Historical drinking fountain in Kırklareli

Hızırbey Mosque Fountain, Great Mosque Fountain, German Fountain, or Çarşı Fountain, is a historical fountain located in the central district of Kırklareli, Turkey.

== History ==
Since the inscription of the Hızırbey Mosque Fountain was effaced, there are differing accounts regarding its construction date and its benefactor. While publications on Kırklareli generally state that it was commissioned by Hacı Adil Bey in the late 19th century, Ottoman archival documents demonstrate that this information is inaccurate. Another view suggests that after the destruction of the Serdar Ali Pasha Mosque—referred to locate near “Old Mosque”—during the Balkan Wars, it was not rebuilt due to its proximity to the Hızırbey Mosque, and instead a four-spouted fountain was erected from the Hacı Hasan Ağa wakf. According to the statements of Fitnat Özdil and Melek Özdil, among the last trustees of the Hacı Hasan Ağa Wakf, the fountain belonged to this foundation. It is further recorded that construction began in Hijri 1332 (1913–1914) under the governorship of Kırklareli Sanjak-bey B. Haydar Vaneri, and was later completed by his successor İbrahim Süreyya Yiğit. Subsequently, the fountain was relocated from its original site to the corner of the courtyard wall of the Hızırbey Mosque.

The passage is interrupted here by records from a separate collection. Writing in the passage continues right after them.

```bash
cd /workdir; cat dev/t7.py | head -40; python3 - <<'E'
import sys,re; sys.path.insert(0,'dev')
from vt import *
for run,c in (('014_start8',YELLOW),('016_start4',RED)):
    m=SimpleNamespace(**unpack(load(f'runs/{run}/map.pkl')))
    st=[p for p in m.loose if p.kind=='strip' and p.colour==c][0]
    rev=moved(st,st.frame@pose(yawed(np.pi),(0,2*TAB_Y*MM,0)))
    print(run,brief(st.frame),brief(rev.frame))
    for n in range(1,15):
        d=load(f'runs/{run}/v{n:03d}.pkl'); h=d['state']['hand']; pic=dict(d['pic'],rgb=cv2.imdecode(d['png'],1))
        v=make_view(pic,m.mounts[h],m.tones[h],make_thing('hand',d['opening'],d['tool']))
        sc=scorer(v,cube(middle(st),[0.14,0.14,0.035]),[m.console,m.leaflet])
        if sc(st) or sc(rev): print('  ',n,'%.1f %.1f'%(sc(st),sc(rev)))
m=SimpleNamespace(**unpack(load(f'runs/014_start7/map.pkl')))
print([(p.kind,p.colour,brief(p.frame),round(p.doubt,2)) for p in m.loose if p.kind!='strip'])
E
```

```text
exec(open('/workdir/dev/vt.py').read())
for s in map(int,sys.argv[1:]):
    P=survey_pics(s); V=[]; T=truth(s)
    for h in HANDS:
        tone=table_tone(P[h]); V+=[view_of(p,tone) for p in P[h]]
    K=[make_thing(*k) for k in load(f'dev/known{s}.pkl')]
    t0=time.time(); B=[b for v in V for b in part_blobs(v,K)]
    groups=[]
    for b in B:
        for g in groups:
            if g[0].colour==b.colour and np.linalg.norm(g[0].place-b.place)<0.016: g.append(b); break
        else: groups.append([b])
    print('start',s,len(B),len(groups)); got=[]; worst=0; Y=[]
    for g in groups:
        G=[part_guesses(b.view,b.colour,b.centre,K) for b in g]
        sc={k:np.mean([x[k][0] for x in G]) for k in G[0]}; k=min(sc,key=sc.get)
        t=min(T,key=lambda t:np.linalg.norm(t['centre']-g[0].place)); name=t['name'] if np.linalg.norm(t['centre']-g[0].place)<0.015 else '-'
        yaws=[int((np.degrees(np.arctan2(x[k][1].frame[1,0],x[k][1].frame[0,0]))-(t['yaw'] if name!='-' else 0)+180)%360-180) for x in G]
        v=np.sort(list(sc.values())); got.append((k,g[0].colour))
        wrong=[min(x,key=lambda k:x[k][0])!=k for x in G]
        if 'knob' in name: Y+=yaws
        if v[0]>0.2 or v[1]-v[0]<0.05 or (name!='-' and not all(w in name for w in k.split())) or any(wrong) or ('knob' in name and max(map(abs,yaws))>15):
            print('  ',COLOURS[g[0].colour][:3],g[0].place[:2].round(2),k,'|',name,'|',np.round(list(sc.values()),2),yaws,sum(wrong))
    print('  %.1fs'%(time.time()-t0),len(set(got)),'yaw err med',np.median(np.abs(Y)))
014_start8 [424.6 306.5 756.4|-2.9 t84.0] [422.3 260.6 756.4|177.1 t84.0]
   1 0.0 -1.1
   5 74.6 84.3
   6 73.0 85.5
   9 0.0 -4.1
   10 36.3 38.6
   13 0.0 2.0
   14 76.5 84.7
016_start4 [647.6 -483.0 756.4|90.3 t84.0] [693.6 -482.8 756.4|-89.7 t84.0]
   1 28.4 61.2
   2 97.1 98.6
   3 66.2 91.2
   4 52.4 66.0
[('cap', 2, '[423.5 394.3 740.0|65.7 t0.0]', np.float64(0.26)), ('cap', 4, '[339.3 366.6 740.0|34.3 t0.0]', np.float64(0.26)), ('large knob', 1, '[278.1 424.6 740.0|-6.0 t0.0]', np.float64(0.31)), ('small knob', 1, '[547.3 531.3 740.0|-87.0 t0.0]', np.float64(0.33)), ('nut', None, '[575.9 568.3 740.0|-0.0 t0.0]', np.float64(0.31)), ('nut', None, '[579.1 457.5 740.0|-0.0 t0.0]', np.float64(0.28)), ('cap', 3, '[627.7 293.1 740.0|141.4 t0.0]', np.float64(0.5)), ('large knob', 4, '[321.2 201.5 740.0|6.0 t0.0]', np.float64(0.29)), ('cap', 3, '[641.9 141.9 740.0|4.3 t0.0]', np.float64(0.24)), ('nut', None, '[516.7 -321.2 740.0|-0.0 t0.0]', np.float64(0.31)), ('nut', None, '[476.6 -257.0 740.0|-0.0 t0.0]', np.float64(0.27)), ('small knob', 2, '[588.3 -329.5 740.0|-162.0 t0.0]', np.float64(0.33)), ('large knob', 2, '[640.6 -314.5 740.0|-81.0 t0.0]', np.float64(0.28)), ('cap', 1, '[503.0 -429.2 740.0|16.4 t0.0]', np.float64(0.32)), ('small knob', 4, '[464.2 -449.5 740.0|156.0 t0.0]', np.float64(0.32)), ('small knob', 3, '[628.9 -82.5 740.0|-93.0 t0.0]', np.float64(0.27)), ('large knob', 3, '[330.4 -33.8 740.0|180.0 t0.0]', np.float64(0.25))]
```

In 2020, within the framework of the project Civilization Brought by Water – Restoration of Historical Fountains (Turkish: Su ile Gelen Medeniyet - Tarihi Çeşmelerin Restorasyonu Projesi), the fountain was not restored along with nine other fountains in the central district of Kırklareli. It was stated that the fountain would first be returned to its original location through a new square arrangement, after which its restoration would be carried out.

== Architecture ==
The fountain has a square plan, four façades, and pointed arches, and was constructed of marble. The pointed arches, built of red and white marble, contain rectangular panels (aynalık) within them. The inscription above the fountain’s mirror stone (aynalık) is defaced and illegible. At the center of the spandrels of the pointed arches are decorative bosses. These architectural features are repeated on all façades; however, since the northern side adjoins the courtyard wall of the Hızırbey Mosque, the trough and faucet elements on that façade were removed. According to information obtained from early photographs of the structure, the original covering of the fountain consisted of a small onion-shaped dome. At present, the fountain is covered with a flat concrete slab.